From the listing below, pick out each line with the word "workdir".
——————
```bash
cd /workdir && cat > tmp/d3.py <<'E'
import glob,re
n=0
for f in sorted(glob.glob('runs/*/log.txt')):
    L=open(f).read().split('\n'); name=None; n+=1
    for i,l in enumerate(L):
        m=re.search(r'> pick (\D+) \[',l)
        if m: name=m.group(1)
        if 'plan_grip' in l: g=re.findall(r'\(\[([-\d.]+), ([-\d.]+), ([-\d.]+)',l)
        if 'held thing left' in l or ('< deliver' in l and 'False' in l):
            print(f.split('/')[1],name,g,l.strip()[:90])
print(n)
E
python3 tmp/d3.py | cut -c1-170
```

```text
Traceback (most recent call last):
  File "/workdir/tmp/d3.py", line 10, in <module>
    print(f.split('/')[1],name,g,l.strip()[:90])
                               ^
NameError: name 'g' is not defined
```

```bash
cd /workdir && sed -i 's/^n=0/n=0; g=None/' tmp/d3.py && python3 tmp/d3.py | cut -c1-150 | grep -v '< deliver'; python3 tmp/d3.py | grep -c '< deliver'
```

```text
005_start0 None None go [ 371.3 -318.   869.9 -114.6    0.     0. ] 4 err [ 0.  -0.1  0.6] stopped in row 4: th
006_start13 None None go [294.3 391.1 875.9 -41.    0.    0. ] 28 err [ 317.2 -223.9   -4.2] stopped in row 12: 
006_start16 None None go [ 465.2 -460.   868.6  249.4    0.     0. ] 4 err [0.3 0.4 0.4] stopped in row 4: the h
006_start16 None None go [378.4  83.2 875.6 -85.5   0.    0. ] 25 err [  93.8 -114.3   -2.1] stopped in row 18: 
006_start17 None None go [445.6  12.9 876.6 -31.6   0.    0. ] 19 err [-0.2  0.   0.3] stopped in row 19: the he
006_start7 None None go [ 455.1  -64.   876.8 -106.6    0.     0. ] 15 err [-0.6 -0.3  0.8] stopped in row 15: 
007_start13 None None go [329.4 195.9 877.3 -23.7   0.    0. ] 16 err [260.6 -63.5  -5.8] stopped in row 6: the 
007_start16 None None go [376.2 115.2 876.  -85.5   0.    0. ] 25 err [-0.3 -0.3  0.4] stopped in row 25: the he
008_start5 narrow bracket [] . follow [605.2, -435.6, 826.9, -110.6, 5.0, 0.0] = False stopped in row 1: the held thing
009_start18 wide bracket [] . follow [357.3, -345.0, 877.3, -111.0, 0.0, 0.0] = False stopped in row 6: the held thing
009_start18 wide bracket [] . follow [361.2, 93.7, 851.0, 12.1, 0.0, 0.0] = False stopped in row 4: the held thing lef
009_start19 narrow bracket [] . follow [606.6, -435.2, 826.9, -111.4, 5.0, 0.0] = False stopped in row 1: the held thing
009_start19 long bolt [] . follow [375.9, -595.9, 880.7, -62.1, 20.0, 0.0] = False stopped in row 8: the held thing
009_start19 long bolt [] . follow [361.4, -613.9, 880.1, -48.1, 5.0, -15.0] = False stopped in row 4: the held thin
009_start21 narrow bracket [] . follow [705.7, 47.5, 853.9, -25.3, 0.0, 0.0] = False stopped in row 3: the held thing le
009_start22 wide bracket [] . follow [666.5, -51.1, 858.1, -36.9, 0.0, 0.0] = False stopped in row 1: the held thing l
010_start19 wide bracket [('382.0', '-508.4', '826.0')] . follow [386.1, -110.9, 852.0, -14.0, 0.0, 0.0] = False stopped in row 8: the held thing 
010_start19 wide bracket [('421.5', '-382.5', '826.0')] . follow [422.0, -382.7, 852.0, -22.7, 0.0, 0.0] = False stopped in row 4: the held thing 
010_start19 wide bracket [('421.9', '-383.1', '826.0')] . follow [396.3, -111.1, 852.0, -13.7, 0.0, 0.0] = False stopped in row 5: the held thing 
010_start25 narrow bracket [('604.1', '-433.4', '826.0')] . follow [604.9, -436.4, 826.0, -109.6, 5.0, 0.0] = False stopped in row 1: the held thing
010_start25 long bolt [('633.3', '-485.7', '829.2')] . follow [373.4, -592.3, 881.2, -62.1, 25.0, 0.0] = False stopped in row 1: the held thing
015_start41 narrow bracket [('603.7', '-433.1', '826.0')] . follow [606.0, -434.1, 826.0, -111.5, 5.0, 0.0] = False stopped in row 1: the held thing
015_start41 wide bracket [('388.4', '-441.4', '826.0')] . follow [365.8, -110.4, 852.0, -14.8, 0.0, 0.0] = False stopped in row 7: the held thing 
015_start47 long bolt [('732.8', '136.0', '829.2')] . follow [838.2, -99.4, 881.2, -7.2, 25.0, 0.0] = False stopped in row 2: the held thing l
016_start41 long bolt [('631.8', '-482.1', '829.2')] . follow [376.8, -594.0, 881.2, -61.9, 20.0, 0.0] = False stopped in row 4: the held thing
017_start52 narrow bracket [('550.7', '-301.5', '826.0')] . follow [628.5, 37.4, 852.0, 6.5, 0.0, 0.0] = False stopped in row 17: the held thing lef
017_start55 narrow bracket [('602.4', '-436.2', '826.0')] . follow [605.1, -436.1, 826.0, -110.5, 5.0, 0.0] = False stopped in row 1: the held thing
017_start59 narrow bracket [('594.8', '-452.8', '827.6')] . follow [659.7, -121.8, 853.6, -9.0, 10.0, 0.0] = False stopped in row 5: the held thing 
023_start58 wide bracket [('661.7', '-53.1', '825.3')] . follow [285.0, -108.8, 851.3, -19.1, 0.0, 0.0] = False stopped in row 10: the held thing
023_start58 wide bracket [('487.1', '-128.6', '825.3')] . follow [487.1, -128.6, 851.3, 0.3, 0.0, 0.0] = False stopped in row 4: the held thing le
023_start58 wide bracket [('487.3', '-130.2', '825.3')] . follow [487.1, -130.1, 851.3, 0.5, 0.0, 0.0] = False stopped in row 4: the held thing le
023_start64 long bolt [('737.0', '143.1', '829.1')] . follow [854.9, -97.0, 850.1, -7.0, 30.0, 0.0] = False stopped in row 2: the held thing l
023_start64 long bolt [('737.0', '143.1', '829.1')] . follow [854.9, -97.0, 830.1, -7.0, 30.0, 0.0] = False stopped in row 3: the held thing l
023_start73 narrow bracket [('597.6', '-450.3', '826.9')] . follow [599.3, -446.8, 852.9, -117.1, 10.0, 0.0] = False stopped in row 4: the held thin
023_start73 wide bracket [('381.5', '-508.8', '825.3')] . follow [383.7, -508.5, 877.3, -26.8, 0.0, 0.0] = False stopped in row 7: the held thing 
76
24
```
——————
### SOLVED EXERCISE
cd /workdir && cat > tmp/d3.py <<'E'
  File "/workdir/tmp/d3.py", line 10, in <module>
cd /workdir && sed -i 's/^n=0/n=0; g=None/' tmp/d3.py && python3 tmp/d3.py | cut -c1-150 | grep -v '< deliver'; python3 tmp/d3.py | grep -c '< deliver'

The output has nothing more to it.